I had noted that Germany's foreign activities were not so secret after all, and that British, French, and U.S. embassy attaches had filed reports on them with their respective ministries throughout the 1920s and early 1930s. Nevertheless, "the governments that should have been concerned chose to look the other way, whether they could have done anything or not." In the 1990s, not only has Iraq followed in Germany's footsteps, but the Russian, Chinese, and French governments, among others, have adopted the same "see-no-evil, hear-no-evil" attitudes of the British, French, and U.S. governments in the 1920s.

There is plenty of blame for the current situation with Iraq to be spread around starting, of course, with Saddam Hussein, although he could claim that he can't help himself and blame it on an abusive childhood. Countries like Russia and China clearly have made their financial and commercial interests in Iraq a higher priority than the serious threat that Iraq still poses to regional and international security. Other countries are genuinely concerned about the terrible suffering that the Iraqi people have endured under crippling U.N. sanctions, while others are just tired of dealing with Iraq-which are precisely the reactions that Saddam has worked for during the past seven years.

While the U.S. Slept...

However, a major part of the blame must be laid at the feet of the United States for the situation in which we now find ourselves. It is also a bipartisan affair, for which both the Bush and Clinton administrations must take responsibility. For the Bush administration, the fault is not that the U.S. should have "taken out" Saddam in 1991 when it had the chance and blew it. Former President Bush and former Secretary of State Baker are correct when they say that that was technically and politically unfeasible. However, not declaring a cease-fire to Desert Storm until Iraq had formally surrendered was entirely feasible and very desirable. Including a demand that Saddam step down and be tried for war crimes would probably have brought about the Iraqi army coup desired by the Bush administration. Instead, the cease-fire removed the Iraqi military's incentive for self-preservation, particularly when they could also see that Saddam was still treated as the legitimate leader of his country by the Persian Gulf War allies.

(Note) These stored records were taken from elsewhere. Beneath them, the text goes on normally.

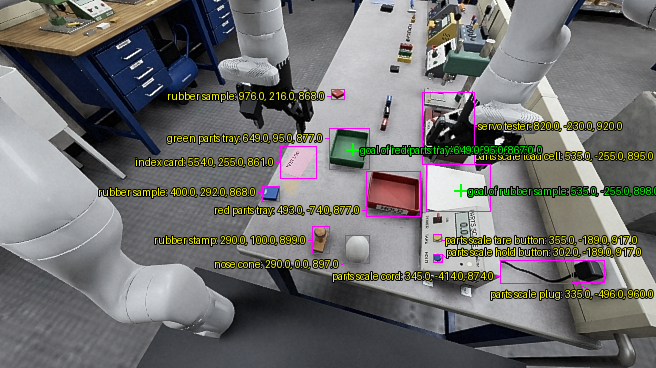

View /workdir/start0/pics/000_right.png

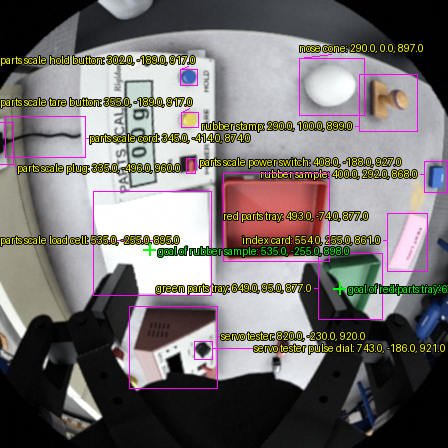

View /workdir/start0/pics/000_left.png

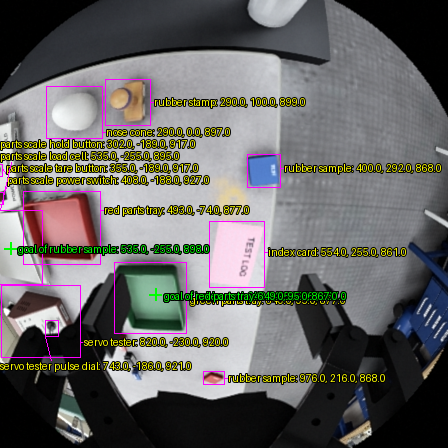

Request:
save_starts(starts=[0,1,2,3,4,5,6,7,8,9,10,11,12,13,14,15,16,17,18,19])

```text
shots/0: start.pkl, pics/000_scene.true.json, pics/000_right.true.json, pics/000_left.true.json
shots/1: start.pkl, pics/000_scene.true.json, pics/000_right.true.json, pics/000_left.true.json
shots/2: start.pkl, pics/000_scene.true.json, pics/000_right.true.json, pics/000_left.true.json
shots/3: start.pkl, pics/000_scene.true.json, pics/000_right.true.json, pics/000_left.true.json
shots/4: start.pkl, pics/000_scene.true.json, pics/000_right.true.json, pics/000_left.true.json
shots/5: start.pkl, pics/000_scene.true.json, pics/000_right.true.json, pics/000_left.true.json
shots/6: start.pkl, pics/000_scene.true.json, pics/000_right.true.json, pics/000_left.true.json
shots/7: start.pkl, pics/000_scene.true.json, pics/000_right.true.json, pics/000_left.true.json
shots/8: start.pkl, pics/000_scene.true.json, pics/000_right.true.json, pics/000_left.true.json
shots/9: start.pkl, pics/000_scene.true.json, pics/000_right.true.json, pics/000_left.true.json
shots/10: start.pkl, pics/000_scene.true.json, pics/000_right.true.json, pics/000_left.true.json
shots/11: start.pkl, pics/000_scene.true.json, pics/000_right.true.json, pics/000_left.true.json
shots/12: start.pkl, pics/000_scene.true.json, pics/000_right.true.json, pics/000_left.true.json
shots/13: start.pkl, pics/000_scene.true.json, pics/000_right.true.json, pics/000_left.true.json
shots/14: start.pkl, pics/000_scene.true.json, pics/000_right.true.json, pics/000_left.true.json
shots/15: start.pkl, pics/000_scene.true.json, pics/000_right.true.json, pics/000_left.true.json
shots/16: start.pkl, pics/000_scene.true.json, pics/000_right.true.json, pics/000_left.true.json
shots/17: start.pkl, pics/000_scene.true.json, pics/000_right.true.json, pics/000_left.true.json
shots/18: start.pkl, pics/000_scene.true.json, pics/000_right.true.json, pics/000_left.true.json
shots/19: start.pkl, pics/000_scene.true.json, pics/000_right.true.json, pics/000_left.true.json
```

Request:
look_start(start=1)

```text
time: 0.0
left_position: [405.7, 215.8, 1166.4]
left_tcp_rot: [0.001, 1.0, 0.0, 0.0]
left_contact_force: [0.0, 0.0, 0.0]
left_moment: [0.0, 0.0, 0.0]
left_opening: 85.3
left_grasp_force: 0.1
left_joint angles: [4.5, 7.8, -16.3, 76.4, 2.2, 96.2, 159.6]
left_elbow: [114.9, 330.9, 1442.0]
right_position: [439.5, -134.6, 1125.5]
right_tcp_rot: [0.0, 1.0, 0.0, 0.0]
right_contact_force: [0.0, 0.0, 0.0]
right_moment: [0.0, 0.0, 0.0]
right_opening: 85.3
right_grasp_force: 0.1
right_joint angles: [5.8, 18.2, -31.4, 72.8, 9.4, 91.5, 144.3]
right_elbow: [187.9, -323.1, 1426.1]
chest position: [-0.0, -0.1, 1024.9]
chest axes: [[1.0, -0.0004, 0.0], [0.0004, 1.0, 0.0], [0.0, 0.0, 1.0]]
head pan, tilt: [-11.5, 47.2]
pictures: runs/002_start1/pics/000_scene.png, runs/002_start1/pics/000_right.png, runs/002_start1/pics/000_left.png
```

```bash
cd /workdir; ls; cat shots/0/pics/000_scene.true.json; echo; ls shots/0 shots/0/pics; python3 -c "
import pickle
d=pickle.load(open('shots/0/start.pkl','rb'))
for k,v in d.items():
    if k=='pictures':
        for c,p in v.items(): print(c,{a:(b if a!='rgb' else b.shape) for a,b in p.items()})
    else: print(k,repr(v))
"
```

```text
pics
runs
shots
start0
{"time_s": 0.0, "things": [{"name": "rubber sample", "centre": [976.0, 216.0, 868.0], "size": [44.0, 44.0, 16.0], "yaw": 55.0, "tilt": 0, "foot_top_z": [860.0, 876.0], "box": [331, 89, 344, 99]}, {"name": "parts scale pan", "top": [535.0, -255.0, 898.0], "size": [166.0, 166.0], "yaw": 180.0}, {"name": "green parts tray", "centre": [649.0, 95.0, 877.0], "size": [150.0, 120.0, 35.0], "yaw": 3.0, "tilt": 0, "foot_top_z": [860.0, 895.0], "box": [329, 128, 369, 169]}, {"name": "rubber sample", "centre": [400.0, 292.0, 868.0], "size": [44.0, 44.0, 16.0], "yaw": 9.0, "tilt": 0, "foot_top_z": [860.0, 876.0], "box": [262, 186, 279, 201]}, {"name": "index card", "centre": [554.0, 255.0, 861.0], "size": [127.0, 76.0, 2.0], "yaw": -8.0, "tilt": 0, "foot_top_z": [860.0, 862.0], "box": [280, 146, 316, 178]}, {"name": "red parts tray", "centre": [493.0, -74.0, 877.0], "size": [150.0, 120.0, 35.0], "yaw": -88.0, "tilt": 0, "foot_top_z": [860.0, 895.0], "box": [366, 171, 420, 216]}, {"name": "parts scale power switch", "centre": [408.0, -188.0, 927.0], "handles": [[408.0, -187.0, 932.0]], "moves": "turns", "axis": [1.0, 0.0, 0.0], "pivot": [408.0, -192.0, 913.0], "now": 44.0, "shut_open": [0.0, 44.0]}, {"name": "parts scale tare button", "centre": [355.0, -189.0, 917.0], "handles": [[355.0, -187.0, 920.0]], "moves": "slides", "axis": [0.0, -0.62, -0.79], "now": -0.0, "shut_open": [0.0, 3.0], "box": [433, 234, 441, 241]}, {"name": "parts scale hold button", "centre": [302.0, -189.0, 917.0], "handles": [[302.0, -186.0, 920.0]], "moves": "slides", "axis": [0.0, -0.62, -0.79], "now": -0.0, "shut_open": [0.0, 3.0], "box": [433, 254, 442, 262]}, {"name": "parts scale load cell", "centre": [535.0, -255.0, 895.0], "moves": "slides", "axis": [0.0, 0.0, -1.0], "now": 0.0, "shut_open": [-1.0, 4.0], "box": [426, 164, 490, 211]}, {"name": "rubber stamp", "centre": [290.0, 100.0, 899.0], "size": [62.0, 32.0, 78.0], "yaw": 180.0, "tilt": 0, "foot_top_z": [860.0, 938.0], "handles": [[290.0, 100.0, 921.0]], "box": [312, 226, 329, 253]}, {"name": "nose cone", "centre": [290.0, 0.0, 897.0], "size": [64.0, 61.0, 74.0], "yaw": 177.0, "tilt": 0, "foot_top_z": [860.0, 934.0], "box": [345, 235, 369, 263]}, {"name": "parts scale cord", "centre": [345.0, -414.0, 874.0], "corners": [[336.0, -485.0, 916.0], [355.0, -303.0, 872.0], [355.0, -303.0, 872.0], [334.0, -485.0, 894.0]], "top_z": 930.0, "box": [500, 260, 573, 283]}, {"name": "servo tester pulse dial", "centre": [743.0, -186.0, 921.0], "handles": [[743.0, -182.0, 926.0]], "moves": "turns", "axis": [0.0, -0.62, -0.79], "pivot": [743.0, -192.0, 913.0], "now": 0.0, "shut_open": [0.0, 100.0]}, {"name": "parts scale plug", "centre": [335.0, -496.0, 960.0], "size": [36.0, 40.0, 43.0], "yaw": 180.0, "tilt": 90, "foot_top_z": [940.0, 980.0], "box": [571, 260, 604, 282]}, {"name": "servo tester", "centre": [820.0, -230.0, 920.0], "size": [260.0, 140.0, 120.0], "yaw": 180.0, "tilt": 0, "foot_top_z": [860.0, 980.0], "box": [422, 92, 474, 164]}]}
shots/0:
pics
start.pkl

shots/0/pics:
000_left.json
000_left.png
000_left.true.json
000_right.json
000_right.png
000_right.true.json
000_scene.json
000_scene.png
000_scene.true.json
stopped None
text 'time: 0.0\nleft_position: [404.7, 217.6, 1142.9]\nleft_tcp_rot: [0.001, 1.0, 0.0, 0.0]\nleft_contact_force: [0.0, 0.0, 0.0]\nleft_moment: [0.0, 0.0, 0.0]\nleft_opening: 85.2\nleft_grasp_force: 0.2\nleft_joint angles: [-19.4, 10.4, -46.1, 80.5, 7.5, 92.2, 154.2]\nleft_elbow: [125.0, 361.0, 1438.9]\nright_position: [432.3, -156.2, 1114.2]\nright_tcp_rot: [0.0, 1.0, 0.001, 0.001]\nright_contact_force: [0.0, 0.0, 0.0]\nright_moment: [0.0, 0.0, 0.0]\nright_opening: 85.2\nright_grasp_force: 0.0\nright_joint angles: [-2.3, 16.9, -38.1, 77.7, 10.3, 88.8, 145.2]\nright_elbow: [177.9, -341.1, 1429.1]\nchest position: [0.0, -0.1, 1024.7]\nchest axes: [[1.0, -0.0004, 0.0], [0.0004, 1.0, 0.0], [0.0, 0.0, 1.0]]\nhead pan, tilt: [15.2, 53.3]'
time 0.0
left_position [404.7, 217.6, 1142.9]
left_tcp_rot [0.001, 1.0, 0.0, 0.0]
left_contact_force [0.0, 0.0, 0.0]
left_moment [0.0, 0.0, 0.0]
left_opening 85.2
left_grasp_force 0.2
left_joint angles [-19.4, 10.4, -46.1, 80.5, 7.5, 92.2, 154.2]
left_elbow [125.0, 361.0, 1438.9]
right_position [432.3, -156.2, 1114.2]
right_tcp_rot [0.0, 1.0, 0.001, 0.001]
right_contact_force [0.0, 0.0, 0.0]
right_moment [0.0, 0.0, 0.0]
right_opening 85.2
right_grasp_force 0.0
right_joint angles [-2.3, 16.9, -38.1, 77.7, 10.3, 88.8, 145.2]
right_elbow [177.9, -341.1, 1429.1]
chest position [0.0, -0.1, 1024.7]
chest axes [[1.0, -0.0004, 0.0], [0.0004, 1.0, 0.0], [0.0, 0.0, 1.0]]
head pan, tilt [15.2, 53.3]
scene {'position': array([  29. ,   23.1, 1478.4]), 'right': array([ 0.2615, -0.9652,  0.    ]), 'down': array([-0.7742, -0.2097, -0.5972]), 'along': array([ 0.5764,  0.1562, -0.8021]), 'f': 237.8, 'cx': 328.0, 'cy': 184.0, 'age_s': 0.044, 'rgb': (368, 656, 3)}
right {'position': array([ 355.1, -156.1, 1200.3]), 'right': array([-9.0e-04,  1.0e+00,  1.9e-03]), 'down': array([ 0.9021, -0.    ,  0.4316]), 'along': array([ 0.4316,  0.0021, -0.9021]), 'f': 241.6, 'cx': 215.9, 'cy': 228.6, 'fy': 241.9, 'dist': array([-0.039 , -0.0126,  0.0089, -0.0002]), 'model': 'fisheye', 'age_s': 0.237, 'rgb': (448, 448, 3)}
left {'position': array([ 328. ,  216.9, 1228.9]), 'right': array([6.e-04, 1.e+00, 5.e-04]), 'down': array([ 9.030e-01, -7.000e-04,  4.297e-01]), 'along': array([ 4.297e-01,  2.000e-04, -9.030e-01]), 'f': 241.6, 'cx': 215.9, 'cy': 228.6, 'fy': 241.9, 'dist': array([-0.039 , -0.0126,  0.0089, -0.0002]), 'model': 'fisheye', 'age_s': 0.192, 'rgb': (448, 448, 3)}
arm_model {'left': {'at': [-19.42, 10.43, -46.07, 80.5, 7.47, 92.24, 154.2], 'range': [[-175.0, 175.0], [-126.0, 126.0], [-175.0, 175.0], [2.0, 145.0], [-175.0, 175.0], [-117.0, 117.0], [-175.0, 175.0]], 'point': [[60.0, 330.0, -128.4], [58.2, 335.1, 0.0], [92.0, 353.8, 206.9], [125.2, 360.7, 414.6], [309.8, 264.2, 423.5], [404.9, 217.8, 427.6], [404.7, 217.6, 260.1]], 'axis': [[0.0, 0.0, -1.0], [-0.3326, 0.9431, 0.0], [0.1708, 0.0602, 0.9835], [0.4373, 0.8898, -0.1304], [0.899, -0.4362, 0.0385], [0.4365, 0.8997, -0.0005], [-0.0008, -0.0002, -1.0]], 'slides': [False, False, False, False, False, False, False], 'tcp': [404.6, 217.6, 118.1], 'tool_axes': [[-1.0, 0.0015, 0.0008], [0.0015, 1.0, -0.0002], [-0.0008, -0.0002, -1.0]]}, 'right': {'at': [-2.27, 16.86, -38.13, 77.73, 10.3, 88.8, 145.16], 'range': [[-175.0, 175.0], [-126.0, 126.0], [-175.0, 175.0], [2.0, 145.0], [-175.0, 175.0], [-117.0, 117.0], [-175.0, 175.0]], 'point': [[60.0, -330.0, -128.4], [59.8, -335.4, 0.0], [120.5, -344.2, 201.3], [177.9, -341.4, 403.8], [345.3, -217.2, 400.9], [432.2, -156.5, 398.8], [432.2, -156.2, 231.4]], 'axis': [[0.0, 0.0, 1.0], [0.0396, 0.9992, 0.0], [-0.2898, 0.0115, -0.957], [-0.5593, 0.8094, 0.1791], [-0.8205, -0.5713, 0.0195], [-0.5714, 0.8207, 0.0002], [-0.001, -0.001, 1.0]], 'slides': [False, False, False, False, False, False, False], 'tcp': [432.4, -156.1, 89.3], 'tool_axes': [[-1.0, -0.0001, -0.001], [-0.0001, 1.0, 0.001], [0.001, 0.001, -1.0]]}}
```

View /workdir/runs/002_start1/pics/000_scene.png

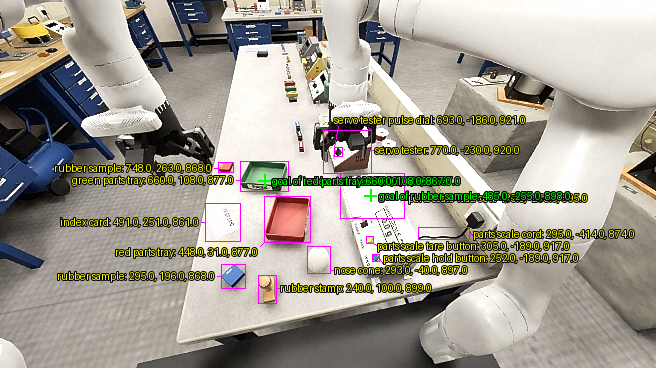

Finally, standing back and doing nothing while Saddam's still potent military and security forces devastated southern Iraq and slaughtered thousands with ferocious brutality after the U.S. had incited Iraqis to rise up and overthrow Saddam Hussein was not the Bush administration's finest hour. It was the Iraqis' best shot at overthrowing the butcher of Baghdad and those who survived were not likely to try again or trust the U.S. again. It was this shameful debacle for U.S. foreign policy that gave birth to the belief in some corners of the Arab world that Saddam Hussein was really a U.S. agent who had just gotten a little too big for his breeches when he invaded Kuwait.

...And Slept Some More

The Clinton administration inherited an admittedly difficult Iraq hand when it took office, but its pattern of not dealing with foreign problems until they become crises has been especially problematic with respect to Iraq. As a result, most of the Desert Storm coalition has fallen apart, and even Iraq's neighbors seem to have a problem understanding why the U.S. is making such a fuss about Iraq. The Clinton administration also compounded the shame of the Bush administration by doing nothing when Saddam's forces swept into northern Iraq in 1995 and slaughtered opposition forces that had sought sanctuary there.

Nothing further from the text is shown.